Bitcoin is deep into its third 30 % correction of the cycle. After touching $89,310 on November 18, it now trades near $91,500. The Fear & Greed Index has collapsed to 10 —the lowest reading of the year — and sentiment feels entirely flushed.

The alarm bells are understandable. Bitcoin has now broken levels it never lost earlier in the cycle. It has closed multiple times below three major thresholds: the Short-Term Holder realized price at $110,000, the 200-day moving average at $110,000, and the 365-day moving average at $102,000. In every previous cycle — 2014, 2018, 2022 — simultaneously losing these three levels marked the beginning of a multi-year bear market. That doesn’t guarantee we are in one now, but the risk is becoming increasingly difficult to ignore.

Bitcoin market signals turn fragile

Technically, the picture is fragile indeed. On the weekly chart, BTC has slipped below the lower Bollinger Band, with the stochastic oscillator deeply oversold, the MACD negative, and the RSI drifting toward 30. On the daily chart, the 50-day SMA has crossed below the 200-day — the classic death cross that signals fading momentum, even if it typically lags price.

Support sits at $91,000–$90,000, with a stronger zone at $85,000–$84,000. Resistance remains at $96,000 and the psychological $100,000.

Derivatives market echoes the sentiment. Thomas Young of Rumjog consultancy points out that bitcoin futures briefly flipped into backwardation — a situation where spot trades above futures. It’s rare and usually appears during stress events, forced de-risking, or capitulation. It is rare and generally emerges during stress, forced unwinding, or capitulation. Historically, backwardation has been a contrarian signal: either a reversal as panic exhausts, or a final washout that marks the bottom of the move.

Context matters, though. In past cycles, these breakdowns followed vertical blow-off tops and months of euphoric distribution. Nothing like that occurred this time. There was no $200k mania, no media frenzy, no retail stampede. The ~$126k peak (if it was the peak) formed after a slow, institution-led grind.
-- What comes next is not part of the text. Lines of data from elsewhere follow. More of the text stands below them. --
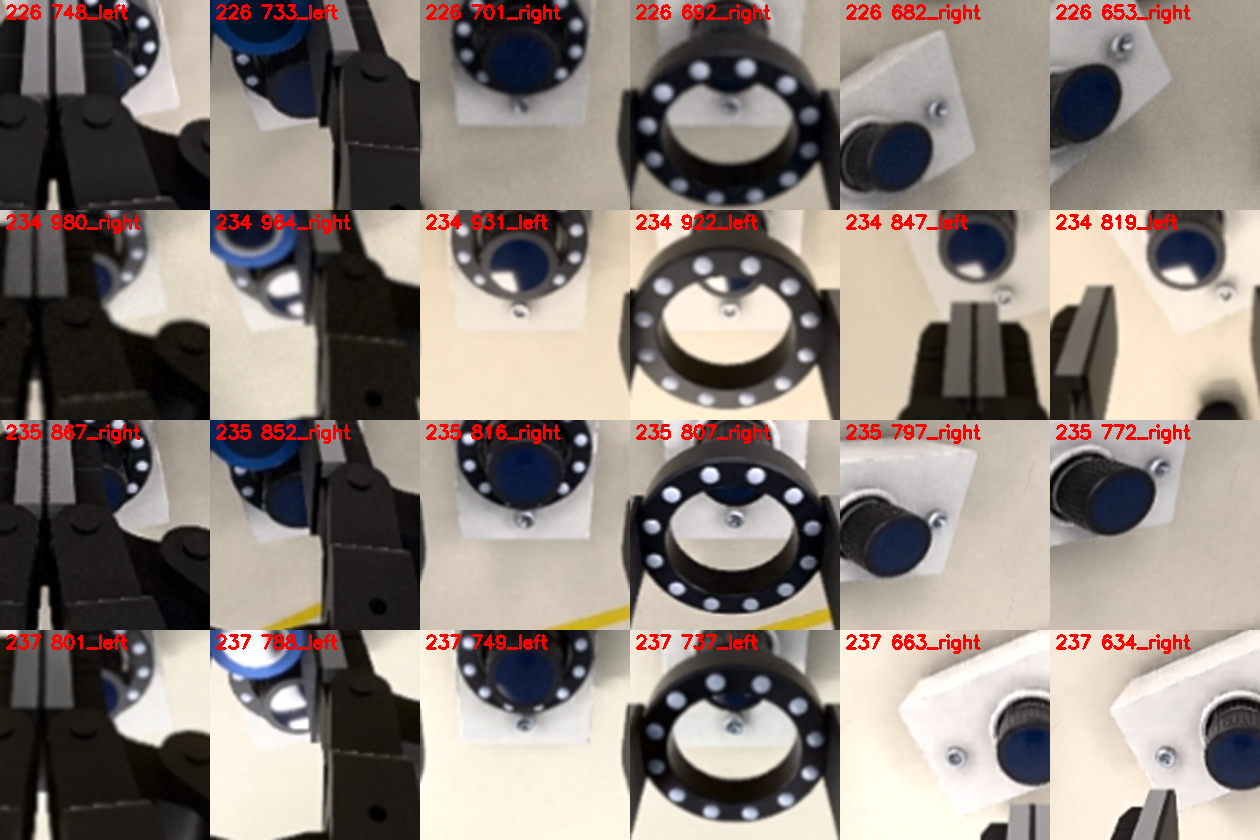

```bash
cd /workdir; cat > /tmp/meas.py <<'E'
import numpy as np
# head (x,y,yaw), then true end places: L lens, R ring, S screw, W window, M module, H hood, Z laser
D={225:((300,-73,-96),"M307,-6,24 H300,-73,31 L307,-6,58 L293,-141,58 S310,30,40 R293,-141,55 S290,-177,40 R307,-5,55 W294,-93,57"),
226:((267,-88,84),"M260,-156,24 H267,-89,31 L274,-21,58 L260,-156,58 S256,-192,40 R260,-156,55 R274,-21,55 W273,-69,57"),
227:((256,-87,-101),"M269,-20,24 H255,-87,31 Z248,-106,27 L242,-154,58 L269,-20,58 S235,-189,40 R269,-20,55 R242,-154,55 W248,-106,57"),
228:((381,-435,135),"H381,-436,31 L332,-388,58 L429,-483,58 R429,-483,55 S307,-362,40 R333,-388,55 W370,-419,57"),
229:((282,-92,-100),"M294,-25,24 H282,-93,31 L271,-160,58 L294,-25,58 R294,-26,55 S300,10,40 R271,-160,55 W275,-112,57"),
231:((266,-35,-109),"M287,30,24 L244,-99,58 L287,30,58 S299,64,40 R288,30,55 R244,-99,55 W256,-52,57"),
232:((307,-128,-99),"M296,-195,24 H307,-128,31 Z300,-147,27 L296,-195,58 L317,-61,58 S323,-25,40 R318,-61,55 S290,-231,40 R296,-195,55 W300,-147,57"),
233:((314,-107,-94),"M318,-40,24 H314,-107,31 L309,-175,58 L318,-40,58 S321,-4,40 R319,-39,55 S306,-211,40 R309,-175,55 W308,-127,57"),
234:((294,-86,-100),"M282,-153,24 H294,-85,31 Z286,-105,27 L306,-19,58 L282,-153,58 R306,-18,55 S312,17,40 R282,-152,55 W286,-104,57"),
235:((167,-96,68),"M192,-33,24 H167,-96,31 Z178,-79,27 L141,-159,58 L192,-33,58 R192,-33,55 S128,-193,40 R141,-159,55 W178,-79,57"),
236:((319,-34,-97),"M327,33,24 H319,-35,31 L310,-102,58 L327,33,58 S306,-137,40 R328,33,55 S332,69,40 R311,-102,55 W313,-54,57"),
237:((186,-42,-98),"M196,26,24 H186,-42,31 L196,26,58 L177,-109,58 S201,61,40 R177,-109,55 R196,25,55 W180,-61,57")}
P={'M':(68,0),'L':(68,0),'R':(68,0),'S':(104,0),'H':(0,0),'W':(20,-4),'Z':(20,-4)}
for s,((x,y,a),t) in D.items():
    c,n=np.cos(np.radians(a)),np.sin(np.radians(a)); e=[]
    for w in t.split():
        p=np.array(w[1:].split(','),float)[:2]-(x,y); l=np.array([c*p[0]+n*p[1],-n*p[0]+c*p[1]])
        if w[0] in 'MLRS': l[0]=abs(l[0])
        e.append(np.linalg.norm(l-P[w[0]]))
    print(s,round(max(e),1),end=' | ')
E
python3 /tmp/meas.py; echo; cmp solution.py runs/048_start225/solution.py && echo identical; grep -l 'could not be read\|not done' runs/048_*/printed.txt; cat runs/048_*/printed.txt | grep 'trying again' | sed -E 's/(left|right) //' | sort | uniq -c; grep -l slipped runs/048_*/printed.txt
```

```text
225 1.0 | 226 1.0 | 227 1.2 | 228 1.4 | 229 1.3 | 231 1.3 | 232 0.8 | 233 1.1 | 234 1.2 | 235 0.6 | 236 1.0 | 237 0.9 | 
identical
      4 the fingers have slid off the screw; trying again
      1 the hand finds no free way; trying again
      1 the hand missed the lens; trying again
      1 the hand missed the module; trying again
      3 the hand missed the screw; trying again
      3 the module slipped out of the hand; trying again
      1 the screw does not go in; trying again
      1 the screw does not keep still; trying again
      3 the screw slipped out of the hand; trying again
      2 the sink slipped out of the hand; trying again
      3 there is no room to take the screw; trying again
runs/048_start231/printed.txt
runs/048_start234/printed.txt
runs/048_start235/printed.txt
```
This is potentially good news for bitcoin, as institutions don’t appear ready to dump it just yet.

Big players buy the dip

One concern during this correction has been heavy selling from early bitcoin whales — entities holding at least 1,000 BTC. As Capriole fund’s Charles Edwards notes, 2025 has been a year where long-dormant whales, holding coins for seven years or more, have begun cashing out.
 

Historically, when long-term whales sold in size, steeper declines usually followed. This cycle, however, a new dynamic is at play: large institutional buyers are absorbing the supply.

CryptoQuant’s CEO argues that the sell-off reflects old holders rotating into new institutional ones. OG whales have been selling, but ETFs, MSTR, corporate treasuries, sovereign funds, pension funds, and multi-asset managers now provide constant inflows. “The cycle theory is dead until these liquidity channels stop running,” he writes.

On-chain data from Glassnode shows the whale count spiking at the fastest pace since early 2024. After bottoming on October 26, whale numbers jumped from 1,353 to 1,391, signaling a wave of newly formed large holders.

ETF flows are also holding up. Bloomberg ETF analyst Eric Balchunas notes that US Bitcoin ETFs saw $250m in outflows on Monday and $3bn over the past month —approximately 2.5% of assets. That still leaves 97.5% untouched and $23bn in net inflows this year — “not too bad,” considering the current extreme fear mood.

Fresh liquidity continues to flow. Strategy Inc. (MSTR) launched its new euro-denominated 10% preferred stock, STRE, on November 3. Initially targeting €350m, the company ultimately raised $700m, extending its corporate-credit engine into Europe and reinforcing bitcoin-linked flows. El Salvador also joined the dip-buyers, adding another $100m to its national treasury on November 17.

The market is clearly stressed. It is equally clear that large institutions are accumulating into that stress. As early adopters give way to Wall Street, the structure of the bitcoin market and the nature of its cycles are evolving.